One study sought to determine which of two different methods would better help people who suffer from multiple sclerosis, but they found that MS sufferers who were providing help, not just receiving it, were actually the ones to benefit the most. Since religious people are more likely to give money to charity and to volunteer, they are also more likely to experience the health benefits of helping others.
Space for the Miraculous
We need not doubt the fact that God heals, sometimes in miraculous ways. More than three quarters of Americans believe that prayer can heal people from injury or illnesses. In a survey, the same number of doctors said that they believe in miraculous healings. In many cases, the truth of Christianity has been put to the test of its miraculous effects and found to be genuine. This was true in 9th century Egypt when one monk claimed that he knew of no one who had become a Christian “except for proofs which they have witnessed, signs which they have known, and miracles which they have recognized, which compelled them to submit to it and practice it.”
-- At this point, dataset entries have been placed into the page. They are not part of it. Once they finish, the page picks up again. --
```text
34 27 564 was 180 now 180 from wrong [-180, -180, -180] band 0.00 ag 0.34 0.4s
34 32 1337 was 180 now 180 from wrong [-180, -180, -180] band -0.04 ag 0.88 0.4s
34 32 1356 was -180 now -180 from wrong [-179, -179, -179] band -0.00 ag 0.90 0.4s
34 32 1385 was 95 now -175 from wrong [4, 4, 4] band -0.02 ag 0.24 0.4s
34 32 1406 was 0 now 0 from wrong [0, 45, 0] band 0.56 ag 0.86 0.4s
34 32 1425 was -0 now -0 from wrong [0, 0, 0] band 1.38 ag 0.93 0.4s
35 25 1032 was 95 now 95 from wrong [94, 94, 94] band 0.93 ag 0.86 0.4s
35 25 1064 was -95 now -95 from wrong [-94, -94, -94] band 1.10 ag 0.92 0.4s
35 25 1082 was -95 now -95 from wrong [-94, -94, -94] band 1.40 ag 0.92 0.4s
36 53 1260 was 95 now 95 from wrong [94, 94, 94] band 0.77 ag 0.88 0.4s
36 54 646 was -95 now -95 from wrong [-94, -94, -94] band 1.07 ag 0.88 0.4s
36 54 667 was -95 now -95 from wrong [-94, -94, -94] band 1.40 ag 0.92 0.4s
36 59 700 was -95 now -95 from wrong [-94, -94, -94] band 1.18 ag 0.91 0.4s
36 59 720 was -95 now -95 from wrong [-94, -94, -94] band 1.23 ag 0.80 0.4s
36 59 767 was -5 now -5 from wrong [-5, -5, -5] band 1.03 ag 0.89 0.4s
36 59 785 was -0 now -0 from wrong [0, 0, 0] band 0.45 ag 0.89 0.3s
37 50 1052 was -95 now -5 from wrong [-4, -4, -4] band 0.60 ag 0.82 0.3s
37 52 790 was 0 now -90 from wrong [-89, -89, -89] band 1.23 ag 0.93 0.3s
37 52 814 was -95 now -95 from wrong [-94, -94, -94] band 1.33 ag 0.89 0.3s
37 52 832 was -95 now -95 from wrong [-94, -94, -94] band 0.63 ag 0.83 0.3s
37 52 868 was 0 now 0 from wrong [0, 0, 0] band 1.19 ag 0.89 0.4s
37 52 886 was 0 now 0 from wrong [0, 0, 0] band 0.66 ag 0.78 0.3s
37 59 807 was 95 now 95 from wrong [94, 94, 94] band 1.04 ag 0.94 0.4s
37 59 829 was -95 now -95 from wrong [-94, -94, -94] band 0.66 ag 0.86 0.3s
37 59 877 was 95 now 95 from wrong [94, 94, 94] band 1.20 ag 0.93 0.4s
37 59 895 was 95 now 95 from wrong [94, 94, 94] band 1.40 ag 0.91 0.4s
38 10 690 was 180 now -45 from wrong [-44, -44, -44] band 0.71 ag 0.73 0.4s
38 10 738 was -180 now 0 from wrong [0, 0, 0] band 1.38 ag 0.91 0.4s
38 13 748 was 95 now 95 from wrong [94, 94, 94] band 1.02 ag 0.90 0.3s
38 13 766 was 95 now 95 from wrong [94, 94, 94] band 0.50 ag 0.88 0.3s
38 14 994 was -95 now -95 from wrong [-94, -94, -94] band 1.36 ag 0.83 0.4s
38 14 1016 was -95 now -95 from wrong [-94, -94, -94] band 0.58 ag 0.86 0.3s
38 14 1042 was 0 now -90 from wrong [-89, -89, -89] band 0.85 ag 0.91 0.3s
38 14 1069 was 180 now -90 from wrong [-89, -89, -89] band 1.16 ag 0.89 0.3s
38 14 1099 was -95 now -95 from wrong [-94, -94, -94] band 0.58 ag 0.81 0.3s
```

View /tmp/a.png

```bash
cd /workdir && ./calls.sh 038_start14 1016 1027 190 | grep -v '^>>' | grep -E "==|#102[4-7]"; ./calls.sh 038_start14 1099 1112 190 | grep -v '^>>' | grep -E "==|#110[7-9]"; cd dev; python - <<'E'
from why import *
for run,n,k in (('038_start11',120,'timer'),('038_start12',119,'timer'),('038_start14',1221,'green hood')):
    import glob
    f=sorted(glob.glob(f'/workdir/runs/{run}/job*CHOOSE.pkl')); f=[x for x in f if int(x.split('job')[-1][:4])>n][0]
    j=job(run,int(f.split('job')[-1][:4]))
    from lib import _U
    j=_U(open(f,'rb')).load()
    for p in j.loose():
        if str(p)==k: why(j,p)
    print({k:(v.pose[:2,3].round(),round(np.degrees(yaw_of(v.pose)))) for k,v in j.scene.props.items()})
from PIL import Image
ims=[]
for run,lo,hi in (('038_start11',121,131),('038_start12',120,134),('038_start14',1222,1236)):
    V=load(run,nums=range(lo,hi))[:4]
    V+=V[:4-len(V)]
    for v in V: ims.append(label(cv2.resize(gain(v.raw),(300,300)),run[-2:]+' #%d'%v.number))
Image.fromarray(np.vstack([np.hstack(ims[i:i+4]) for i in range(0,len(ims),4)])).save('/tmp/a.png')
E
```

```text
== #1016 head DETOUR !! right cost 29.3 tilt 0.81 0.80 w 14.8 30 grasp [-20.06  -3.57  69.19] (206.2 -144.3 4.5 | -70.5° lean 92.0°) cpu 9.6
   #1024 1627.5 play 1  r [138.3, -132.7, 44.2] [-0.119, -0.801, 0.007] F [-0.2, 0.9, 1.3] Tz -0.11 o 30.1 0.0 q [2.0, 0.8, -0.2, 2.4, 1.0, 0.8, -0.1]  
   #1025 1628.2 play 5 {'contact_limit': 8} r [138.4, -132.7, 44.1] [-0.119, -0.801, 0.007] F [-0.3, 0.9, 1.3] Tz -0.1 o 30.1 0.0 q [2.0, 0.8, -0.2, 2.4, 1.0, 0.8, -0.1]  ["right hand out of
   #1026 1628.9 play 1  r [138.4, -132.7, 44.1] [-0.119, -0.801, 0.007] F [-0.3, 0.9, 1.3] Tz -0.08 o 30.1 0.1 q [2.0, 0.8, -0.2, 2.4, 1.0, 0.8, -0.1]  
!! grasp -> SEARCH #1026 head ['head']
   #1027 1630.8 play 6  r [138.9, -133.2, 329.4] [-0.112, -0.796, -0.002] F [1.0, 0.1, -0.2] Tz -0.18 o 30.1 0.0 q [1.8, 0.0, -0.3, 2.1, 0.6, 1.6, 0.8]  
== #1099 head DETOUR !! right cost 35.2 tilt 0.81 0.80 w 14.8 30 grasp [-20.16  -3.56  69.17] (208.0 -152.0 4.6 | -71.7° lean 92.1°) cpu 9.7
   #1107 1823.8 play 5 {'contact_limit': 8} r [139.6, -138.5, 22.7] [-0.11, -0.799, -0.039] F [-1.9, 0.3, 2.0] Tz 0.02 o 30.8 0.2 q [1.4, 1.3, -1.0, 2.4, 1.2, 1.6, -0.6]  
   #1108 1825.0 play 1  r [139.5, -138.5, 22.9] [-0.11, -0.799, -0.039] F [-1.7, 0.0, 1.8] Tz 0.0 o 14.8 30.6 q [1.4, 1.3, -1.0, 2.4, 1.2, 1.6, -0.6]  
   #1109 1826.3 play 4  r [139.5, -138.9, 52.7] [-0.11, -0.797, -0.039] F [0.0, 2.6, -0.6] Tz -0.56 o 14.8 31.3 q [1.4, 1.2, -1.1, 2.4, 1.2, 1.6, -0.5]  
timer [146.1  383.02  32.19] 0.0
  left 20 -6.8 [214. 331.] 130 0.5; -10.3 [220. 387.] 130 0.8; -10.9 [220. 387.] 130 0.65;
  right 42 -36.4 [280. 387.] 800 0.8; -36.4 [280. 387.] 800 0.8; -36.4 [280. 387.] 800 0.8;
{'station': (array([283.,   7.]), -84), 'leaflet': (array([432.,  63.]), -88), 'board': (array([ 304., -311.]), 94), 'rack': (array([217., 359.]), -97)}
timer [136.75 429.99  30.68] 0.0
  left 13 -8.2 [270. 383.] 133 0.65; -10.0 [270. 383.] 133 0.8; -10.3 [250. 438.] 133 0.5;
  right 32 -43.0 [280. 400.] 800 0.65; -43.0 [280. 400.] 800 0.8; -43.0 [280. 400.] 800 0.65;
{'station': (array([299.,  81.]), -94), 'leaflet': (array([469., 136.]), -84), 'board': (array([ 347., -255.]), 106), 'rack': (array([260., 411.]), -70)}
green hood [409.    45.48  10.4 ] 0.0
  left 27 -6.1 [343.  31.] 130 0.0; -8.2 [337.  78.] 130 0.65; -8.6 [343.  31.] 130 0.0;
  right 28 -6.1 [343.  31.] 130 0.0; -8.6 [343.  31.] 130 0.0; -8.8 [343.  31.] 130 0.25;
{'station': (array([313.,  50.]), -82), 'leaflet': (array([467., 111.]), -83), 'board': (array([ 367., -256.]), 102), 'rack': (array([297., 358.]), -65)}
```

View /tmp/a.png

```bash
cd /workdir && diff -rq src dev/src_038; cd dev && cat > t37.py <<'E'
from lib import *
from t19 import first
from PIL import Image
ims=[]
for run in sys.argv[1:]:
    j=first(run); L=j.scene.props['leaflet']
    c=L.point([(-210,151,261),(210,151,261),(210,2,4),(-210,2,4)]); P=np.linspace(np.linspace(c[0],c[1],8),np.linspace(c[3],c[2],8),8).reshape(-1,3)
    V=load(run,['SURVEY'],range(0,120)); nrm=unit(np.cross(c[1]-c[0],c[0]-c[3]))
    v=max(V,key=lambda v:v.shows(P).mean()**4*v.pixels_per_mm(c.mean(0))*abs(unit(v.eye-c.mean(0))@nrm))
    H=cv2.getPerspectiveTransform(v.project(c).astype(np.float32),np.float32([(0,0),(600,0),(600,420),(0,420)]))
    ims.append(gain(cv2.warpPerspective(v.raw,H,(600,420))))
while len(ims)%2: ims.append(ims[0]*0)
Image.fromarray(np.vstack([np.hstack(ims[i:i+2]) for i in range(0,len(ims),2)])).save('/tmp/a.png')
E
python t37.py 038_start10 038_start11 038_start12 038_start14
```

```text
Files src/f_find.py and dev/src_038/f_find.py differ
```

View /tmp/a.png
Today the same is true in many places. In China, 80 to 90 percent of converts claim to have converted due to divine healing. In Brazil, more Pentecostal Christians claim to have experienced healing than to have spoken in tongues. Whether through prayer, laying on of hands, or some other miraculous intervention, those who claim faith can find in God health for both body and soul.
Some have suggested that miraculous healings are actually a sign of a “placebo effect” in which Christian belief motivates the body to faster healing—and, it’s true, many studies have shown a positive correlation between optimistic outlook and effective recovery. But whether through placebo effect, divine intervention or, perhaps, some combination we do not entirely understand, the truth remains: there are health benefits to believing that God has control over your health.
We need to exercise caution when trumpeting the benefits of faith, as faith was never intended to be a pill and the Bible is not an exercise pamphlet. Faithful, believing Christians get sick and lead lives plagued by disease or physical ailments (many scholars believe the apostle Paul himself spent his life battling some sort of physical handicap). But if we believe that God’s authority stretches to the physical as well as the spiritual, then we can accept that He can manifest that authority in our physical health as well as our spiritual health.